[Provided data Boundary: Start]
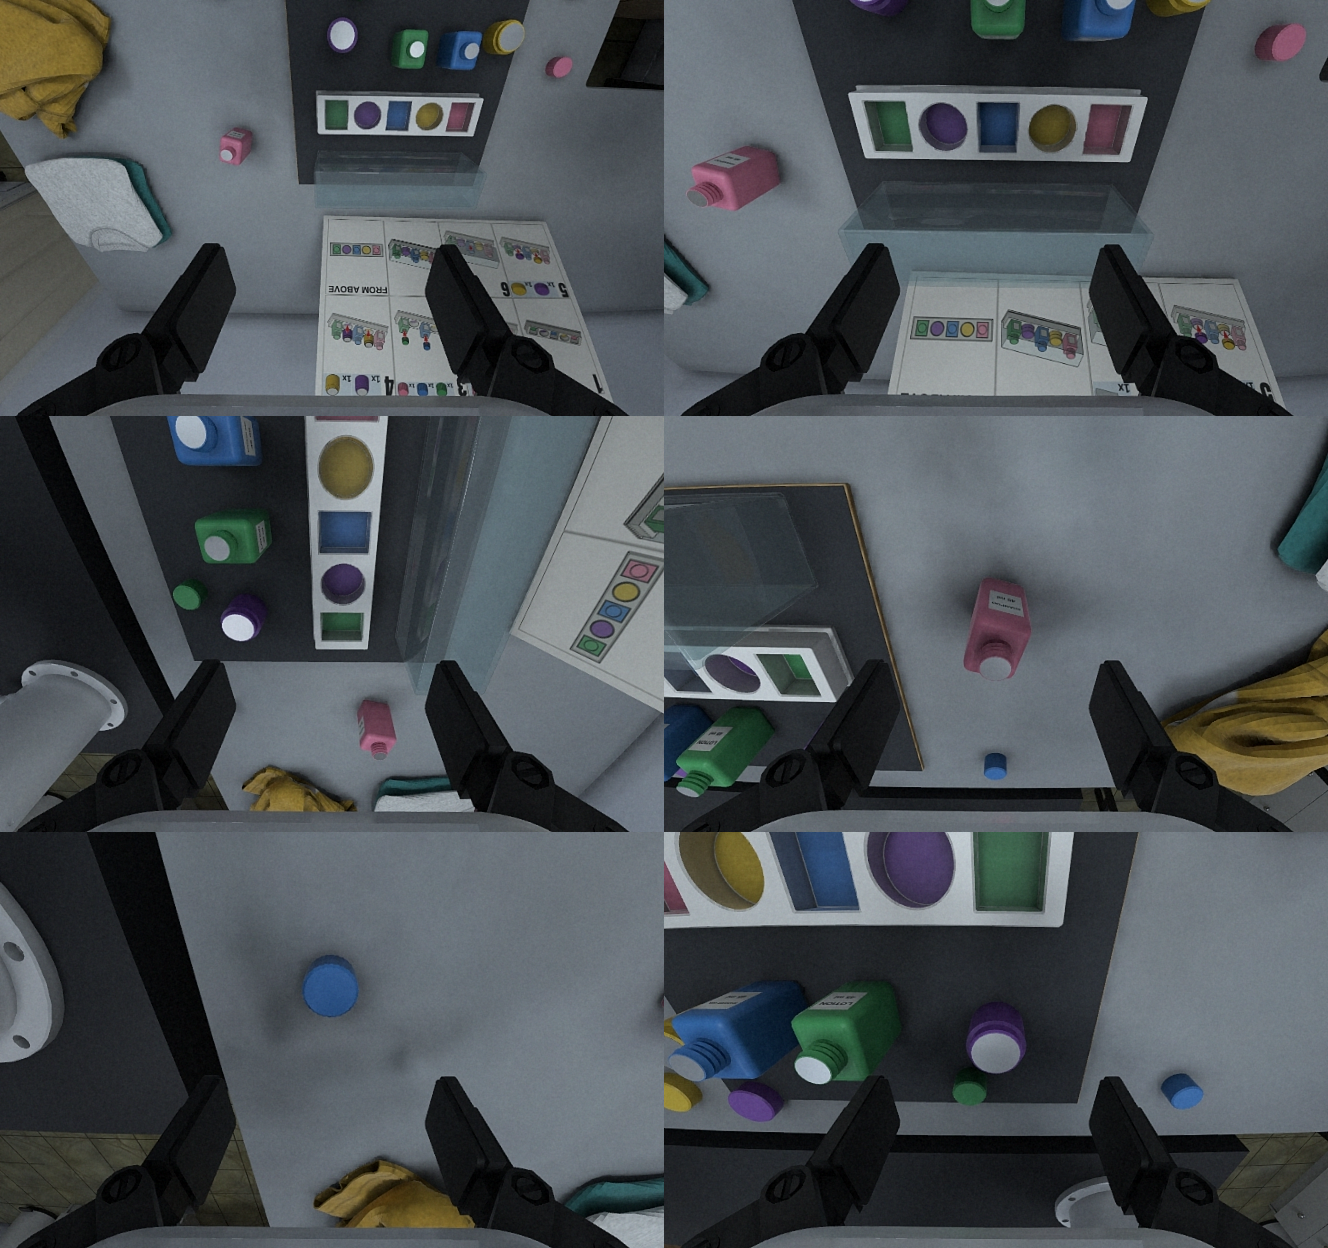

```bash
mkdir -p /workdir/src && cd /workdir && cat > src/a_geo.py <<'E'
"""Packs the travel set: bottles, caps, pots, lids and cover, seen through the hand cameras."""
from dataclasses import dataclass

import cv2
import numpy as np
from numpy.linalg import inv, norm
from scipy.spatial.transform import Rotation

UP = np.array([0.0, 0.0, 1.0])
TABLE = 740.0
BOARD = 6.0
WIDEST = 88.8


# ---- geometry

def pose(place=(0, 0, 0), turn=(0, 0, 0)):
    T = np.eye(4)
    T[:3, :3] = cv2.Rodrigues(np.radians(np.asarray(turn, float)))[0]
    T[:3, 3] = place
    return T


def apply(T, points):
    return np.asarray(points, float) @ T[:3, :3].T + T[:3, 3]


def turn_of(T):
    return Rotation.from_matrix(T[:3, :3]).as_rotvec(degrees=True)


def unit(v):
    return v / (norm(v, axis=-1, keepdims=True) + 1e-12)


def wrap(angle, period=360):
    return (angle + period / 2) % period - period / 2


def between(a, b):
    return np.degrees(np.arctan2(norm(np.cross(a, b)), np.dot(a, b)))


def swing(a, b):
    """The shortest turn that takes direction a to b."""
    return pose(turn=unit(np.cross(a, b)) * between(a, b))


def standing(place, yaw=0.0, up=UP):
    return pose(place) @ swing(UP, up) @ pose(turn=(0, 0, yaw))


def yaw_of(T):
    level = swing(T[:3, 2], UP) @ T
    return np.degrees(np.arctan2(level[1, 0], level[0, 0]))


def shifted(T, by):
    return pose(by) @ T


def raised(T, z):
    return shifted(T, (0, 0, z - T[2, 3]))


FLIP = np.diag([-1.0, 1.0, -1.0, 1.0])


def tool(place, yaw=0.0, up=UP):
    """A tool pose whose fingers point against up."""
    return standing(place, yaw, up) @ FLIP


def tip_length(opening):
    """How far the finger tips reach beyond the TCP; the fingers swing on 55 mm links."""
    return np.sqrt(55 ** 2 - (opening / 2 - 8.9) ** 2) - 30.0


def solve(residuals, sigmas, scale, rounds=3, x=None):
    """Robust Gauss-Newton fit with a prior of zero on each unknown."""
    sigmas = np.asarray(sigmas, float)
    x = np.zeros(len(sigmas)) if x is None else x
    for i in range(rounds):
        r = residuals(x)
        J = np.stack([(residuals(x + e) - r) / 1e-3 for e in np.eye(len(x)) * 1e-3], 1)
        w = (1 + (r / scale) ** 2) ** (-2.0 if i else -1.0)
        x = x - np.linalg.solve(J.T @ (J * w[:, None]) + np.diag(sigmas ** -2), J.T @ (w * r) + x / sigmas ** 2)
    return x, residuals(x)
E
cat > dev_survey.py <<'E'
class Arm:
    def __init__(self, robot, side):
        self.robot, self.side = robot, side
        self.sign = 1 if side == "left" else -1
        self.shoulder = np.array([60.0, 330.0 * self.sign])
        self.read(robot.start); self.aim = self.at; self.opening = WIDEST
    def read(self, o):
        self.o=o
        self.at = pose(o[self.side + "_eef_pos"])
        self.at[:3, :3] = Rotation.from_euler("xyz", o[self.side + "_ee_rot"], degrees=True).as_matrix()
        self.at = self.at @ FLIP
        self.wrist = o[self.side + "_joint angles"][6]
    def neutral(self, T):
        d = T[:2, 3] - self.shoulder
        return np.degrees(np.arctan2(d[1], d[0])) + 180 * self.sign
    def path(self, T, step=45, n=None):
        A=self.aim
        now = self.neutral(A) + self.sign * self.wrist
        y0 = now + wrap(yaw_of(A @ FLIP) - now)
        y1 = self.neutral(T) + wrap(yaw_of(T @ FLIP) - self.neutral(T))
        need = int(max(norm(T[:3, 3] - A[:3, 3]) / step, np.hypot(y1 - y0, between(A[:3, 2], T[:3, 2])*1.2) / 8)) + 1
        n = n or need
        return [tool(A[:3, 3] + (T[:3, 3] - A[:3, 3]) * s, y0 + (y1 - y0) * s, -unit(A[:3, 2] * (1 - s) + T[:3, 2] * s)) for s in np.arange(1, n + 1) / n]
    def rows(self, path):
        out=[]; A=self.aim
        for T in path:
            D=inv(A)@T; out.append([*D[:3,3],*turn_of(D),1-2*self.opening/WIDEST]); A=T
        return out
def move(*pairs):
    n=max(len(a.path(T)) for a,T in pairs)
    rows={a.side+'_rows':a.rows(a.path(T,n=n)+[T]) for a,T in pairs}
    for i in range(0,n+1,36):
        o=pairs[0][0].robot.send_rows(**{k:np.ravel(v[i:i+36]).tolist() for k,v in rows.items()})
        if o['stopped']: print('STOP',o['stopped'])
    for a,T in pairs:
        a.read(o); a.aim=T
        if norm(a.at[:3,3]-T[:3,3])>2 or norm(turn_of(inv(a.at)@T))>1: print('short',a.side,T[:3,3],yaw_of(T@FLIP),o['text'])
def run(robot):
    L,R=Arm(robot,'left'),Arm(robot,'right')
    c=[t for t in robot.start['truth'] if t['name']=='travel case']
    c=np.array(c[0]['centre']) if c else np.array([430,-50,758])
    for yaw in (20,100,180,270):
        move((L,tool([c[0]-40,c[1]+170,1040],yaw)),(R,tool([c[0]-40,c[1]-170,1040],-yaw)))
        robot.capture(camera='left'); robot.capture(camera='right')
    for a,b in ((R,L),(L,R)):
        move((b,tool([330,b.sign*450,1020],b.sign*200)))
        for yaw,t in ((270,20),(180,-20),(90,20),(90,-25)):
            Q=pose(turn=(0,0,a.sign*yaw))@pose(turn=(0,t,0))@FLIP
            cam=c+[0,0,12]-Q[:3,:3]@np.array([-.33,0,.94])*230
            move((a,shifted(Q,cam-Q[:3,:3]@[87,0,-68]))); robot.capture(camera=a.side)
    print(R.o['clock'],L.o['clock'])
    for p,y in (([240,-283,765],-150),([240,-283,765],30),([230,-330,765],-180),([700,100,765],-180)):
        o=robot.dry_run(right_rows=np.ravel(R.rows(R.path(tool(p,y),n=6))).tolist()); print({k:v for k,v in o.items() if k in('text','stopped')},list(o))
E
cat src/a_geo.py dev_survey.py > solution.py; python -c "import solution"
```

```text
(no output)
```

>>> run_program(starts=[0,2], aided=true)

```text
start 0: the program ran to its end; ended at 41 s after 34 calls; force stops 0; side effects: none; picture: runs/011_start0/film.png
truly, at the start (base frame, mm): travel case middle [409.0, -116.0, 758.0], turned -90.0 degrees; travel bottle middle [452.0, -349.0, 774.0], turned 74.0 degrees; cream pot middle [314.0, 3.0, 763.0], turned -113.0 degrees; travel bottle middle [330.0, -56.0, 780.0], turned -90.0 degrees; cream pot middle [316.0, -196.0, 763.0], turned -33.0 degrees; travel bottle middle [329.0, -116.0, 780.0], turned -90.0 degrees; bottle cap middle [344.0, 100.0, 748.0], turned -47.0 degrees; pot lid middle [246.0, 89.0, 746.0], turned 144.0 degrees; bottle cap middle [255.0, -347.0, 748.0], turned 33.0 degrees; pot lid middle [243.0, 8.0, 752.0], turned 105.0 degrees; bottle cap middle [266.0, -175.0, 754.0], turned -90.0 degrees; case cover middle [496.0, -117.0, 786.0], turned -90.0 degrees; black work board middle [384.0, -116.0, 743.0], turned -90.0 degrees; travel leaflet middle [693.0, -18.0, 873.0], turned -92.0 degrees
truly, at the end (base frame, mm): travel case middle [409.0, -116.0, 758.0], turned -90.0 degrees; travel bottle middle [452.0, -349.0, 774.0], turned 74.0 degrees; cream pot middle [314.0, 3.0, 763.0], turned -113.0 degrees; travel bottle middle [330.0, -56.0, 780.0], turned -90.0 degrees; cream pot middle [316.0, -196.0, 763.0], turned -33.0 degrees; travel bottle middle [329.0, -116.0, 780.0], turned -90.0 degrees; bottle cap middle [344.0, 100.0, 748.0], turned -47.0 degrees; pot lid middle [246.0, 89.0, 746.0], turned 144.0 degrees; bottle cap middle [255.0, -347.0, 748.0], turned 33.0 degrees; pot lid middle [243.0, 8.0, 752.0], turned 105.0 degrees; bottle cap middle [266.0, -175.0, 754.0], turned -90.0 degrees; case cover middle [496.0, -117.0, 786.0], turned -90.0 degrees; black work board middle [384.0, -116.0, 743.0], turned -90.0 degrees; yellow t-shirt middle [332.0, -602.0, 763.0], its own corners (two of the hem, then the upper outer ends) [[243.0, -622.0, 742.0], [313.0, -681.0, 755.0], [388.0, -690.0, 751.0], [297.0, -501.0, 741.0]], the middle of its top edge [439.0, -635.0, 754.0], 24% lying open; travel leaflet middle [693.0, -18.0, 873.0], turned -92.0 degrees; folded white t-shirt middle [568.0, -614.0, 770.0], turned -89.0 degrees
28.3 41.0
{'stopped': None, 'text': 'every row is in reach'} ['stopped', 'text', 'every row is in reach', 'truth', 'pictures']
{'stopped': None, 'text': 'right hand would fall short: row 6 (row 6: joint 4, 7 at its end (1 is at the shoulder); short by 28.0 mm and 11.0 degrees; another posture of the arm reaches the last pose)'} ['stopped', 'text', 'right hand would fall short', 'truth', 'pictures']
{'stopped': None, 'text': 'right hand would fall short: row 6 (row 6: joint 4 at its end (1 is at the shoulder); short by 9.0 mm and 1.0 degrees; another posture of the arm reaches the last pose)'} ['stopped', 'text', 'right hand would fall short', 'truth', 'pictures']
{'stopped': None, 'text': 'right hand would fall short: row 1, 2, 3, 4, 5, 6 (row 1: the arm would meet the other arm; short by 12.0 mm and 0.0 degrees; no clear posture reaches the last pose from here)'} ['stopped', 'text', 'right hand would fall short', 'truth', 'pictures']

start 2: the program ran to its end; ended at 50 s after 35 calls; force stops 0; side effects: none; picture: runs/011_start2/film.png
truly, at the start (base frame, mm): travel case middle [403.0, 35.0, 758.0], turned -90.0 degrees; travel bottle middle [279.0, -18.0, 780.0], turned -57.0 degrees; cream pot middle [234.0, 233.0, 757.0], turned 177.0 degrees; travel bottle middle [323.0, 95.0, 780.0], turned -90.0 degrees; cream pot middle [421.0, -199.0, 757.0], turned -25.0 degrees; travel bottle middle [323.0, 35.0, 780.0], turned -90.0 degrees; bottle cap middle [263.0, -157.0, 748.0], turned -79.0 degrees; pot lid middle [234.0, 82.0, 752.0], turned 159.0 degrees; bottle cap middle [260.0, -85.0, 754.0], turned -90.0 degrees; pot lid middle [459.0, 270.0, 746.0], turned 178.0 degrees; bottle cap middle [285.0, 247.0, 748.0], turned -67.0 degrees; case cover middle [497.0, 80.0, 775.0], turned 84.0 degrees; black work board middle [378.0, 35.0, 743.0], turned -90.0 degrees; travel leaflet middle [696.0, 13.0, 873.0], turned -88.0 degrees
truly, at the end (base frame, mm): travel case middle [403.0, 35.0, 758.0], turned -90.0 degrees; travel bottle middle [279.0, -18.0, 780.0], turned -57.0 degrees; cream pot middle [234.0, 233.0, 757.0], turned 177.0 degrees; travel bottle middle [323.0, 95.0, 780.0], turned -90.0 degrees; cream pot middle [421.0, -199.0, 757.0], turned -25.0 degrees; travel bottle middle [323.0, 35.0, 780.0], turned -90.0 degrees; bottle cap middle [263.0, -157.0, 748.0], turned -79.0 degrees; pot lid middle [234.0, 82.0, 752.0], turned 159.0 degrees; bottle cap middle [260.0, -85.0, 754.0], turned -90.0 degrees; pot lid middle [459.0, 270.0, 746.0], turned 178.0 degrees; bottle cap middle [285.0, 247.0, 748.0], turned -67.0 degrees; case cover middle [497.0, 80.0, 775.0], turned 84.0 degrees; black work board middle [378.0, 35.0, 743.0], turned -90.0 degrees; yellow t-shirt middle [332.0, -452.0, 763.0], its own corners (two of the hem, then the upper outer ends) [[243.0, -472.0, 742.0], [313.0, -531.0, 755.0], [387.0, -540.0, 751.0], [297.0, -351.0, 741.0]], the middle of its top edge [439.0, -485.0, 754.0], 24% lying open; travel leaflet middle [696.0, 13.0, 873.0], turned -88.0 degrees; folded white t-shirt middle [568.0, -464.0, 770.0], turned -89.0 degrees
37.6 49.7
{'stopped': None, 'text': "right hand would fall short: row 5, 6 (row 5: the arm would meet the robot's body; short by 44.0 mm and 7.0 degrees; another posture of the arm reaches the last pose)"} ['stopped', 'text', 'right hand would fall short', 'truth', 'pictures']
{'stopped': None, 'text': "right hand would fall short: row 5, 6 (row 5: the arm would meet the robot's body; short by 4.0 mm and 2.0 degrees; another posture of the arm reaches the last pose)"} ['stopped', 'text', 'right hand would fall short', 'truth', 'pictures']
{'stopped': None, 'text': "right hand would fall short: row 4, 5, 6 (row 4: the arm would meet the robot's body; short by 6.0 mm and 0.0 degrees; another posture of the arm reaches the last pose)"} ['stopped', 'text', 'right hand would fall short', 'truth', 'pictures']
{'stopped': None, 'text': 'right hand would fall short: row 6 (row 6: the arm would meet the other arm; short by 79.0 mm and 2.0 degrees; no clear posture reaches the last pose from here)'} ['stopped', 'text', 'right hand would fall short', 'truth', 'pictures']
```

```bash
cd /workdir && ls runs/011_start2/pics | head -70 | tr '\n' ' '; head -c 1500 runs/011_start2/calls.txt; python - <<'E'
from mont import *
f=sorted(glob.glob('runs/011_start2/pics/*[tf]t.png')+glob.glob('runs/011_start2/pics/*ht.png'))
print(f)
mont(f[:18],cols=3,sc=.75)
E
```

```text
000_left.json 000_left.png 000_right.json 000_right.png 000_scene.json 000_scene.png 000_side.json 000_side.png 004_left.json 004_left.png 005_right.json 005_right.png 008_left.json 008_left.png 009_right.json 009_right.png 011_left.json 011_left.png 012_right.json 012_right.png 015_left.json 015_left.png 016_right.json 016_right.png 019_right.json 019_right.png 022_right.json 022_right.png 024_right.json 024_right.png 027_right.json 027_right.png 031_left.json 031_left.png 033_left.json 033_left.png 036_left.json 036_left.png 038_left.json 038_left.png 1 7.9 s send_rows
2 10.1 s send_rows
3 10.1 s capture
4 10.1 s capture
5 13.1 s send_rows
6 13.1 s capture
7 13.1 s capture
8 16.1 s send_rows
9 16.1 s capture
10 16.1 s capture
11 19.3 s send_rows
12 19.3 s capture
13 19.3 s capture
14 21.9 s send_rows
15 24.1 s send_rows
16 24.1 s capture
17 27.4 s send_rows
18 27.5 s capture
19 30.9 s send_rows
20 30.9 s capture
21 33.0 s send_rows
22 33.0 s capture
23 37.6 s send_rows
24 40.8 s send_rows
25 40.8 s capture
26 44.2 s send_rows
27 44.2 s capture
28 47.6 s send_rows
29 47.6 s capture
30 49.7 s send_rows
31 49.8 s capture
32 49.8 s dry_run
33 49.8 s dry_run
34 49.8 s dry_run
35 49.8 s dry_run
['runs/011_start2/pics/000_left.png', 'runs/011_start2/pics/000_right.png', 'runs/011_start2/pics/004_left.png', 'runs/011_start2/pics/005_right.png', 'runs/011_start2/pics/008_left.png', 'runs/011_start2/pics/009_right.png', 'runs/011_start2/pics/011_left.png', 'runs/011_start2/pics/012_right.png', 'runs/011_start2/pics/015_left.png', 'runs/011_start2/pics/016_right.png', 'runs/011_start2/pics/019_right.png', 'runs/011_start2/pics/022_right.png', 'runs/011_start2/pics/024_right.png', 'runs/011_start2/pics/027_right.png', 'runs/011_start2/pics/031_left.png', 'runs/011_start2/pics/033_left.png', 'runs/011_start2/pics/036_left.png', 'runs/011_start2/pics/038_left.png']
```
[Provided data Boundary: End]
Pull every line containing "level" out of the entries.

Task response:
    level = swing(T[:3, 2], UP) @ T
    return np.degrees(np.arctan2(level[1, 0], level[0, 0]))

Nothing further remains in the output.